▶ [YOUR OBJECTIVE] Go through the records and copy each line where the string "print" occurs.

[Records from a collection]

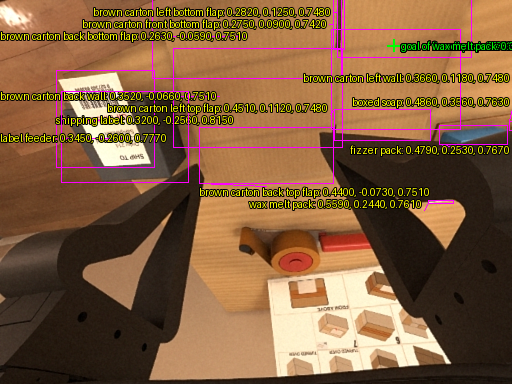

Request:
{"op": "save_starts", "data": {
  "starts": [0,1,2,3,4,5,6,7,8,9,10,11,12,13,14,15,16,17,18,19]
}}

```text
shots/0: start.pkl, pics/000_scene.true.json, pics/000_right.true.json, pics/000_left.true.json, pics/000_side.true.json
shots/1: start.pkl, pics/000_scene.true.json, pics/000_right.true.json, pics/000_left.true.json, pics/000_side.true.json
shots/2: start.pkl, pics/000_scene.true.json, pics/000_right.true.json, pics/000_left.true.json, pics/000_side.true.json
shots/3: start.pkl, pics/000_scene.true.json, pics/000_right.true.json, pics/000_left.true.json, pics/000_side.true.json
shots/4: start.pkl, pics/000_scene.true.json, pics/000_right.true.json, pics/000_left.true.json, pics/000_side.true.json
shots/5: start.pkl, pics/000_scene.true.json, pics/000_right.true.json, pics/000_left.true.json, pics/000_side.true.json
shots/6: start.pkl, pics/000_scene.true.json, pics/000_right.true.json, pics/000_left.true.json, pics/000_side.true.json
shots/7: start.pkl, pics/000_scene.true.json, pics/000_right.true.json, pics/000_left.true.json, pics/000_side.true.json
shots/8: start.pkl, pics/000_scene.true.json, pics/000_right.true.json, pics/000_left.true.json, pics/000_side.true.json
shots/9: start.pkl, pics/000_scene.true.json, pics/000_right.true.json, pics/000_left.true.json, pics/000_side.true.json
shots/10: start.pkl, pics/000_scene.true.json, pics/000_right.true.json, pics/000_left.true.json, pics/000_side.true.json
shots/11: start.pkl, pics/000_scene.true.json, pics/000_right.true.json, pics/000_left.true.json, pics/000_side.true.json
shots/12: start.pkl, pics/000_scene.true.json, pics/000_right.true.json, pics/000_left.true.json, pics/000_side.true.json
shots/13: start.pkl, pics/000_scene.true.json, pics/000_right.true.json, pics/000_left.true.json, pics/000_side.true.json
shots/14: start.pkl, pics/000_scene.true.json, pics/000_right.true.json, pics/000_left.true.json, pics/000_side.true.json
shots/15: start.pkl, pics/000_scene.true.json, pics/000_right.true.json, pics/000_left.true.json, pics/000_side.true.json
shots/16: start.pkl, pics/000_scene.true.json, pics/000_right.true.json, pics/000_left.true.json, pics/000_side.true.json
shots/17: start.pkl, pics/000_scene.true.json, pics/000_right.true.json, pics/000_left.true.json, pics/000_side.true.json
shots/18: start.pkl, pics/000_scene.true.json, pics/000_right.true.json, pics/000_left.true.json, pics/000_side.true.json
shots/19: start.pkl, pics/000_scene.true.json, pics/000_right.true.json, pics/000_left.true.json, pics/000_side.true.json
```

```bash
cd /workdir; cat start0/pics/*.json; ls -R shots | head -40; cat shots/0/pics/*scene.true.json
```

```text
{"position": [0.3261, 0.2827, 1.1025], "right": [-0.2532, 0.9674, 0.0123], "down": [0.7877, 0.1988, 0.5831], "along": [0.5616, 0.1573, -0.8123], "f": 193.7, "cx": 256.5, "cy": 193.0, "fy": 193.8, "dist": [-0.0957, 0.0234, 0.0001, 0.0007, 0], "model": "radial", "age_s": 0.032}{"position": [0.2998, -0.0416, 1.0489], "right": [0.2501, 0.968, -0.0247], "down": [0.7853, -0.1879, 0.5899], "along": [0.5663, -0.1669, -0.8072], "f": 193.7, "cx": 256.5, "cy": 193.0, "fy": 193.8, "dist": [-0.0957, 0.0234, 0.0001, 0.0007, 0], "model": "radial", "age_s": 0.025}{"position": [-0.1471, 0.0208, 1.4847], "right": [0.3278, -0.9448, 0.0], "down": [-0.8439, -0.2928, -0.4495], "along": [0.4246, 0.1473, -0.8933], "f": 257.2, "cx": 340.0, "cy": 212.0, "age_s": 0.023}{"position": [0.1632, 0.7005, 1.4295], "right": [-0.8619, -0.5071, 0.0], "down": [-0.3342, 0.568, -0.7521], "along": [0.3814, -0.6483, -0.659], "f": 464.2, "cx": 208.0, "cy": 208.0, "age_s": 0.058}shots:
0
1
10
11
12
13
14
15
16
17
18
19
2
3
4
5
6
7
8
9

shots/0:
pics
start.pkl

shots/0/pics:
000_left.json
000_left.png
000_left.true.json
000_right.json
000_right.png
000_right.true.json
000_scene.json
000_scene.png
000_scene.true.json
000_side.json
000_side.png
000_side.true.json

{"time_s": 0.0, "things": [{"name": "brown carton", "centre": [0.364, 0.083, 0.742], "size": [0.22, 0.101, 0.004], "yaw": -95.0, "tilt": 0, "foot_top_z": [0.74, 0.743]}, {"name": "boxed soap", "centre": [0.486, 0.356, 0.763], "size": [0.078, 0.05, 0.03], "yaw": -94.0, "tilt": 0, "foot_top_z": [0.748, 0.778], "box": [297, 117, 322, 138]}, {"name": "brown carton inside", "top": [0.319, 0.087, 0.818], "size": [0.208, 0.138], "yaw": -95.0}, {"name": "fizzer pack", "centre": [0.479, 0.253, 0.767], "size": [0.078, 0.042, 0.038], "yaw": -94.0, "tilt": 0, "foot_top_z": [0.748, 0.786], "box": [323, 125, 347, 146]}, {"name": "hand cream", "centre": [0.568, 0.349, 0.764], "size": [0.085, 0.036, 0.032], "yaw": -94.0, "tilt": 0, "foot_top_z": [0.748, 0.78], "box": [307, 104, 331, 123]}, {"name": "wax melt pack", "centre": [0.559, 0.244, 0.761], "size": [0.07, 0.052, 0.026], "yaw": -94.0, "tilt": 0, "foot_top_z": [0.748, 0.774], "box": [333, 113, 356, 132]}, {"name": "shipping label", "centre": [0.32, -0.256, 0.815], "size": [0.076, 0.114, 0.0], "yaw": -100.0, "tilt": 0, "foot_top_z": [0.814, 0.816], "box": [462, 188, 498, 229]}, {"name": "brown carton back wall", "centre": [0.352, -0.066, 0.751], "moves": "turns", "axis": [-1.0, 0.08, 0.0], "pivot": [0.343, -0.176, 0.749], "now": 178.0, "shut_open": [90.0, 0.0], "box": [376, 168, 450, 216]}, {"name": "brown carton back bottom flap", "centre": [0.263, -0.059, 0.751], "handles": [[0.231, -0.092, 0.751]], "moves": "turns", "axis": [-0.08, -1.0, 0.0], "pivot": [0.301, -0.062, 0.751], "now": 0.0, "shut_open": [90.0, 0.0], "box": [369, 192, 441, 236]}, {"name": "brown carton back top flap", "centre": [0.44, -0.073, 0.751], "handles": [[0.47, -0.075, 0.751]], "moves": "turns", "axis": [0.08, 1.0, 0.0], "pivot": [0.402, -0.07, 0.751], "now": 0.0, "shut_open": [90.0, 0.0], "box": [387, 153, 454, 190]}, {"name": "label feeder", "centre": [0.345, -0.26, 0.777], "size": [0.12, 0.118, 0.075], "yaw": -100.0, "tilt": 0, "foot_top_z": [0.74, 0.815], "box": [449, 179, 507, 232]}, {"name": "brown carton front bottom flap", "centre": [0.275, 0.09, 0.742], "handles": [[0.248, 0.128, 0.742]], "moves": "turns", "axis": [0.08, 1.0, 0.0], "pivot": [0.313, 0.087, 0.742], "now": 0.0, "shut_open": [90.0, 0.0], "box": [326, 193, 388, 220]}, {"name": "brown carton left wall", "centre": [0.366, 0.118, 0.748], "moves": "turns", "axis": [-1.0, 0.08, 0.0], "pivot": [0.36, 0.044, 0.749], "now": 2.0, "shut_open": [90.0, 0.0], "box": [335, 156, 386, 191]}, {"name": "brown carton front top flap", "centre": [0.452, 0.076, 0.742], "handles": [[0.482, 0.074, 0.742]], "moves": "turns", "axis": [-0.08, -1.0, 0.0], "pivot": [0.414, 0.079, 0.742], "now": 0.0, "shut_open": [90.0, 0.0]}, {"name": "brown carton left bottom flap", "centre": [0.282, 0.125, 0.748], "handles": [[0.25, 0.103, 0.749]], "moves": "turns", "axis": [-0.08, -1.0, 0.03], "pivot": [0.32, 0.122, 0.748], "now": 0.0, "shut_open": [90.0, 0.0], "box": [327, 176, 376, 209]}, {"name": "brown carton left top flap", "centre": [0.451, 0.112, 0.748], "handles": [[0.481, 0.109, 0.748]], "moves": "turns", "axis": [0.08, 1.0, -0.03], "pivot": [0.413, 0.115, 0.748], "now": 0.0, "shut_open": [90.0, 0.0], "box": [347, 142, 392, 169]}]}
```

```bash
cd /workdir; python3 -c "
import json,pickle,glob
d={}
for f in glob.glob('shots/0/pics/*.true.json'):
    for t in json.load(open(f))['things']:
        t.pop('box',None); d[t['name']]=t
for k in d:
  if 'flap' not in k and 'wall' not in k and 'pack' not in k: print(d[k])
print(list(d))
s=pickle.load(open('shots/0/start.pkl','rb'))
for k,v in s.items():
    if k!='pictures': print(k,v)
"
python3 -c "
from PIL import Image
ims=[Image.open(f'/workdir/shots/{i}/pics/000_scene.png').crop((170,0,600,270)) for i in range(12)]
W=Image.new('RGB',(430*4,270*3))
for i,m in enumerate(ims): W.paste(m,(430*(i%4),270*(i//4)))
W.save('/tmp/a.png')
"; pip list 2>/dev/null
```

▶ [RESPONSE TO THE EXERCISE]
  if 'flap' not in k and 'wall' not in k and 'pack' not in k: print(d[k])
print(list(d))
    if k!='pictures': print(k,v)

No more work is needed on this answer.